Ein illegaler Revolver für elf Tage

Die nun eröffnete Anklage gegen Hunter Biden kommt nicht überraschend. Sie ist die Folge eines im Juni geplatzten Versuches, dessen Vergehen in der Zeit seiner Drogenabhängigkeit außergerichtlich abzuräumen. Konkret wirft die Ermittlungsbehörde dem 53-Jährigen vor, dass er beim Kauf eines Revolvers im Oktober 2018 fälschlich behauptete, keine Drogen zu konsumieren, und die Waffe dann elf Tage illegal besaß bis seine damalige Geliebte sie entdeckte und im Müll entsorgte.

Verglichen mit Trumps unerhörtem Versuch, das Ergebnis einer demokratischen Wahl eiskalt und notfalls mit Gewalt ins Gegenteil zu verkehren, klingt das beinahe marginal. Doch wäre es fatal, die öffentliche Wirkung eines Hunter-Biden-Prozesses in der heißen Wahlkampfphase zu unterschätzen. Nicht nur könnte der Staatsanwalt weitere Verfahren gegen den präsidialen Problemsohn etwa wegen verspätet gezahlter Steuern und fragwürdiger Geschäfte mit ausländischen Geldgebern eröffnen. Vor allem werden Republikaner und rechte Medien alles tun, Joe Biden mit dem Fehlverhalten seines Sohnes zu verknüpfen und so die Erzählung vom „kriminellen Biden-Clan“ zu befeuern.

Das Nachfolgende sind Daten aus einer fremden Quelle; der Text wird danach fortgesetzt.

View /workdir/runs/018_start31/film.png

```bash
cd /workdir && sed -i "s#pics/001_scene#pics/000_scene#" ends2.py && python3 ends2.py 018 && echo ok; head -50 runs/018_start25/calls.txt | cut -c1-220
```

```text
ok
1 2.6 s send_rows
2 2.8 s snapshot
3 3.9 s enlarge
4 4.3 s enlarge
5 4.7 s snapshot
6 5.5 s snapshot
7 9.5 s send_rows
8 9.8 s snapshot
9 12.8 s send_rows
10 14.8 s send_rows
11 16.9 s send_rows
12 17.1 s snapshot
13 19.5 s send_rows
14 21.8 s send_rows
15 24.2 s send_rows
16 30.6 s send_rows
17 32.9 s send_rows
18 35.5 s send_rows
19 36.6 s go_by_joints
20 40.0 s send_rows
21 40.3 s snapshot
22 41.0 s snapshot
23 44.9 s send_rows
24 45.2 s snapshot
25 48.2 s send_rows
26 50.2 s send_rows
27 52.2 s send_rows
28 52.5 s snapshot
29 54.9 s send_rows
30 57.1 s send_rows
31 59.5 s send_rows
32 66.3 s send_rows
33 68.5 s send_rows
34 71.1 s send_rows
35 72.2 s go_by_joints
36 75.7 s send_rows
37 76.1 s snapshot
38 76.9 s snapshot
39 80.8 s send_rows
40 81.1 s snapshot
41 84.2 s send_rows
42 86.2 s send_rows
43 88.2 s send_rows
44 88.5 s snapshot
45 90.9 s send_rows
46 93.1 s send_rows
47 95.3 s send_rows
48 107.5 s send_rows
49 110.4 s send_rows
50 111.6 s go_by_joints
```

Irgendwas wird schon hängenbleiben

Die vom ultrarechten Republikaner-Flügel erzwungene Eröffnung eines Impeachment-Verfahrens gegen den Präsidenten ist der erste Schritt. Dessen Anlass sind die windigen Geschäfte Hunter Bidens in der Ukraine und in China zur Zeit der Vizepräsidentschaft seines Vaters, dessen Namen er offenbar zu Geld machte. Für eine Verwicklung von Joe Biden in die Deals gibt es jedoch keinerlei Belege. Die mit großem Getöse eröffnete Untersuchung ist eine reine „fishing expedition“: der Auswurf eines großen Netzes, das irgendetwas zu Tage fördern soll.

Und tatsächlich wird etwas hängenbleiben – zumindest in der öffentlichen Wahrnehmung angesichts der schockierenden Bilder vom koksenden Hunter Biden mit Prostituierten, des Dauerunkens über ein kriminelles Familiensyndikat und der emotionalen Unfähigkeit Joe Bidens, sich von seinem gestrauchelten Sprössling zu distanzieren. Der 53-Jährige ist längst zu einer schweren Bürde für den Vater geworden. Nun droht sein schlagzeilenträchtiger Prozess die politischen Erfolge des Präsidenten zu verdunkeln und die kriminellen Machenschaften des republikanischen Herausforderers zu relativieren. Irgendwie, so der gefährliche Eindruck, sind ja alle Politiker korrupt. Dieses Narrativ ist unfair und falsch. Für die angeschlagene amerikanische Demokratie ist es trotzdem brandgefährlich.